Literature DB >> 26135492

Acute on chronic liver failure in a patient with sickle cell anaemia (HbSS).

Dana DaEun Im1, Utibe Essien2, Jacqueline W DePasse2, Victor Chiappa2.   

Abstract

A man in his late 40s with sickle cell anaemia (HbSS) presented to the emergency department with 2 weeks of diffuse oedema, increased abdominal girth and dyspnoea. His anasarca was thought to be indicative of an acute decompensation of his known liver cirrhosis with transfusion-induced haemosiderosis. While his anasarca improved with diuresis, his direct hyperbilirubinaemia suddenly worsened without any signs of haemolysis, biliary disease or obstruction.

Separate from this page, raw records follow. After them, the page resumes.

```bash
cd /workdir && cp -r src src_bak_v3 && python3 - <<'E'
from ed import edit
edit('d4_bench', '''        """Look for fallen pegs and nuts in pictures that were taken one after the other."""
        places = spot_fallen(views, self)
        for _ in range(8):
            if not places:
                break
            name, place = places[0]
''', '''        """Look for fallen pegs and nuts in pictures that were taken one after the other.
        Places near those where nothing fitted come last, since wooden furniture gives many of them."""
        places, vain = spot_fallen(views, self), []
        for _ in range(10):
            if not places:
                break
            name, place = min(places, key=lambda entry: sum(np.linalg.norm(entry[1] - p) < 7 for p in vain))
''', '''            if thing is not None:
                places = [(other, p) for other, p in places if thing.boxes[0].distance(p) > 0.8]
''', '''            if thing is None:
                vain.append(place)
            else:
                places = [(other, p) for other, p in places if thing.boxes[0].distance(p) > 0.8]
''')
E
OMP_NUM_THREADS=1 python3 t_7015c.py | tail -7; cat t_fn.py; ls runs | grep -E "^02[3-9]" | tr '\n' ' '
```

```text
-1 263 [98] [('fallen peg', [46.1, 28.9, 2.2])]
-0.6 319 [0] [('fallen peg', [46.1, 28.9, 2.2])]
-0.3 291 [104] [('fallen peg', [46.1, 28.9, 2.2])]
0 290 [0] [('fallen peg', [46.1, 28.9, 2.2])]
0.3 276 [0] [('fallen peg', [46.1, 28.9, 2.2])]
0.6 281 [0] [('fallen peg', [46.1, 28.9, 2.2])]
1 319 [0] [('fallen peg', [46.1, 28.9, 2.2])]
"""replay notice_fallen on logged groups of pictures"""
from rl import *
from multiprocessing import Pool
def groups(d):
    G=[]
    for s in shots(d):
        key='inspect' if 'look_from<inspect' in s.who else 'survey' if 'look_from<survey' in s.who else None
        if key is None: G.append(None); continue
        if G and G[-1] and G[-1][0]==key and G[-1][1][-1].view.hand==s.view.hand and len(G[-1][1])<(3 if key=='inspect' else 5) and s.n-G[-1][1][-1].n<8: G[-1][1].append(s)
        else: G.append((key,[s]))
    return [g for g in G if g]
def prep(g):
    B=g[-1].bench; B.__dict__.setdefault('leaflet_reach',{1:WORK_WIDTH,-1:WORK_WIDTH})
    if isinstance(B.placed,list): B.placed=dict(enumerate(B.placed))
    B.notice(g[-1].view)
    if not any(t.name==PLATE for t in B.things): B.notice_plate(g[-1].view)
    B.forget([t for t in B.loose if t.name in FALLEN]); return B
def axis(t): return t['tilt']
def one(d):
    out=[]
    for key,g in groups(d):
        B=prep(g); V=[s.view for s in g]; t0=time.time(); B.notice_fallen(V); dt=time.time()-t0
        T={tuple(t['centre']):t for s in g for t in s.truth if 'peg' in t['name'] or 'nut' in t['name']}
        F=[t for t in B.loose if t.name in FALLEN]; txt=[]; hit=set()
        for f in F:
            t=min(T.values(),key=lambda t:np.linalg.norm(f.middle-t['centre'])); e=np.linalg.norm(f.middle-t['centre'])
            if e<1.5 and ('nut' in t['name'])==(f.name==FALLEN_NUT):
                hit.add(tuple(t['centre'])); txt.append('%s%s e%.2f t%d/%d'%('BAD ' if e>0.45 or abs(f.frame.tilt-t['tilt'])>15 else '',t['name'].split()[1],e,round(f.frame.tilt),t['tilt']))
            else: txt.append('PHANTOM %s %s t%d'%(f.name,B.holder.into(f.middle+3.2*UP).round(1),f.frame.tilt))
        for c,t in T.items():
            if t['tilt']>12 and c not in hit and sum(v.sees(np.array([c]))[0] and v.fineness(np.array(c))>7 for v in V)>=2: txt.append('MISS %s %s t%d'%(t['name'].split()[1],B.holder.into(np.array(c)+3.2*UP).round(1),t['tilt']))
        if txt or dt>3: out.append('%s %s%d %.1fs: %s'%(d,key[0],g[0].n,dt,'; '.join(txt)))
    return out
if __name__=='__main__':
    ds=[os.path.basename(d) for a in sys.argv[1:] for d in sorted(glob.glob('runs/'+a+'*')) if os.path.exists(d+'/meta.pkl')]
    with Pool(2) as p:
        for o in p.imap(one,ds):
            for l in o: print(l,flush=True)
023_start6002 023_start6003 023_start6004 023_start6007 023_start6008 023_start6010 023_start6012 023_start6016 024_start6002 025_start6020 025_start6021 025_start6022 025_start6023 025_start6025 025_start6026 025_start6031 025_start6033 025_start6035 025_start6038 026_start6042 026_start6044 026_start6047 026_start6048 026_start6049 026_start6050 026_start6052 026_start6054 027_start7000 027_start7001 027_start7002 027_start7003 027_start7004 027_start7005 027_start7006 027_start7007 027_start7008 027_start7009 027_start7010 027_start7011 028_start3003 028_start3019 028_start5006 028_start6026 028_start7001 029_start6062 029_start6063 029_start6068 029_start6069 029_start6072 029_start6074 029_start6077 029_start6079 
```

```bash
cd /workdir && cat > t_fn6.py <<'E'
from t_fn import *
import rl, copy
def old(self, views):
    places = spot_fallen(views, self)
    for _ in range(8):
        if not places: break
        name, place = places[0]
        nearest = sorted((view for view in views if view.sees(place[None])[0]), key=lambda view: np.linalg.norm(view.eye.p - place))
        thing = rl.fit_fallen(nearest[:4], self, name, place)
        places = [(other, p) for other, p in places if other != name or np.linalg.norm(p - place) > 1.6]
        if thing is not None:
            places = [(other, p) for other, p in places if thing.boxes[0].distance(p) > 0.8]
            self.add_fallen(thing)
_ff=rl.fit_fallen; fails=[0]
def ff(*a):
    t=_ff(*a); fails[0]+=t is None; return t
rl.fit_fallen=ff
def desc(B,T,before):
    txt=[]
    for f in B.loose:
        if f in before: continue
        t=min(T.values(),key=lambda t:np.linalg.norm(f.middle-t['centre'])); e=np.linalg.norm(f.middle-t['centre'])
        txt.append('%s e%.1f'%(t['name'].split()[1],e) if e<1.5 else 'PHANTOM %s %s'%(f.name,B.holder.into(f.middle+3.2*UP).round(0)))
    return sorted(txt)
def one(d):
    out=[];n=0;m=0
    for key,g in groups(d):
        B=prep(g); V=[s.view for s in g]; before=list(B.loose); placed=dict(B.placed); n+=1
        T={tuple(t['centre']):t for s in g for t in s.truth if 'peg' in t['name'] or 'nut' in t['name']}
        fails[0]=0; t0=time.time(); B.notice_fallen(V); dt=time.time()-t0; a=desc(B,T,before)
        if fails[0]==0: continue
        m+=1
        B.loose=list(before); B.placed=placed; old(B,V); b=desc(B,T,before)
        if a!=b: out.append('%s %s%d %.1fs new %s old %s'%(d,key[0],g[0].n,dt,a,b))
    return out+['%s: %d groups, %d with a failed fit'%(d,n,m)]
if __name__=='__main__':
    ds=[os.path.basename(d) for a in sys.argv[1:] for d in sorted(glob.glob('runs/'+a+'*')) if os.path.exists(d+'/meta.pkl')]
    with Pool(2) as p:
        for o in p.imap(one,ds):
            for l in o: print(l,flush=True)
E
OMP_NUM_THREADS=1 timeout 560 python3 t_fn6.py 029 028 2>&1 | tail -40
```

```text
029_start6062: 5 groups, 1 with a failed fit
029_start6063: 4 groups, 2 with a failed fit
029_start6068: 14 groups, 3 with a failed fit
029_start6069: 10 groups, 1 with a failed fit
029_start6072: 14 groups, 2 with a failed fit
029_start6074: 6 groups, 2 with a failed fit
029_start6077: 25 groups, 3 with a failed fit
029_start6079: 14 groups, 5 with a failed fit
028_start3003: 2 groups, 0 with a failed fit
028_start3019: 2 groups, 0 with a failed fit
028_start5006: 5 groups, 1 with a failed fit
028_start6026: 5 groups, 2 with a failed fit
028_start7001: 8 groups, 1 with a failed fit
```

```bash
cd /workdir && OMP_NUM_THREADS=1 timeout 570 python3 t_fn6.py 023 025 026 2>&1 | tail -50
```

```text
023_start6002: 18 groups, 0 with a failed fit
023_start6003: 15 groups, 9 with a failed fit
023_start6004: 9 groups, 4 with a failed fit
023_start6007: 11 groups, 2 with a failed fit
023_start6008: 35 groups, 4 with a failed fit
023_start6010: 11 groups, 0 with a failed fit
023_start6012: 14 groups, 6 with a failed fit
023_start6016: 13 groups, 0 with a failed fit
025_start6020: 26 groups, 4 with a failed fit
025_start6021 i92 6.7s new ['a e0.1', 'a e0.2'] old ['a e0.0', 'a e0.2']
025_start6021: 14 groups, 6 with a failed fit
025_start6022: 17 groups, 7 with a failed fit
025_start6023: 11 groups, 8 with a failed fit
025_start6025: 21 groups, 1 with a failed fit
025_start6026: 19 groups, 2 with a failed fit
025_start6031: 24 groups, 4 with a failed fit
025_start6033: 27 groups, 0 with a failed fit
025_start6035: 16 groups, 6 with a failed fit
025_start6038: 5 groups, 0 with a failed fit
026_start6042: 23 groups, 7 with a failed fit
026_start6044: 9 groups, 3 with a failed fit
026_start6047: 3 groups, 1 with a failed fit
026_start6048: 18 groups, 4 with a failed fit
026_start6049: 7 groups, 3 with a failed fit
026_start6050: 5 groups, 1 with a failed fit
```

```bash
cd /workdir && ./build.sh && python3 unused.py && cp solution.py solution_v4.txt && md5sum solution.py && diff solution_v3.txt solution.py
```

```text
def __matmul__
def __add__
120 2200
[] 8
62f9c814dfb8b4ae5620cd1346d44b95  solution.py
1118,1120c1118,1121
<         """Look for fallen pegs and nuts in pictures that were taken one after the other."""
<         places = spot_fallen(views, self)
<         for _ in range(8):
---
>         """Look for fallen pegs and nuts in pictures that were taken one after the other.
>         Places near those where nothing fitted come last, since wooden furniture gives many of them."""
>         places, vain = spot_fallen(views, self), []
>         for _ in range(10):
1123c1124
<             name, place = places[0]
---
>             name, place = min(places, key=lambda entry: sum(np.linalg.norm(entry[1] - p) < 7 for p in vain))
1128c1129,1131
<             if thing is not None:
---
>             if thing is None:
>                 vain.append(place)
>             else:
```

He also developed an acute worsening in serum creatinine (1.17-7.0 mg/dL in 7 days) despite subsequent treatment for presumed hepatorenal syndrome (HRS). Given his clinical decline, the patient's goals of care were transitioned to comfort measures only. His clinical presentation and rapid liver and renal deterioration were most typical of sickle cell intrahepatic cholestasis (SCIC). SCIC can lead to rapid deterioration in renal function and can be mistaken for HRS. When SCIC is suspected, consideration of exchange transfusions should be made early. 2015 BMJ Publishing Group Ltd.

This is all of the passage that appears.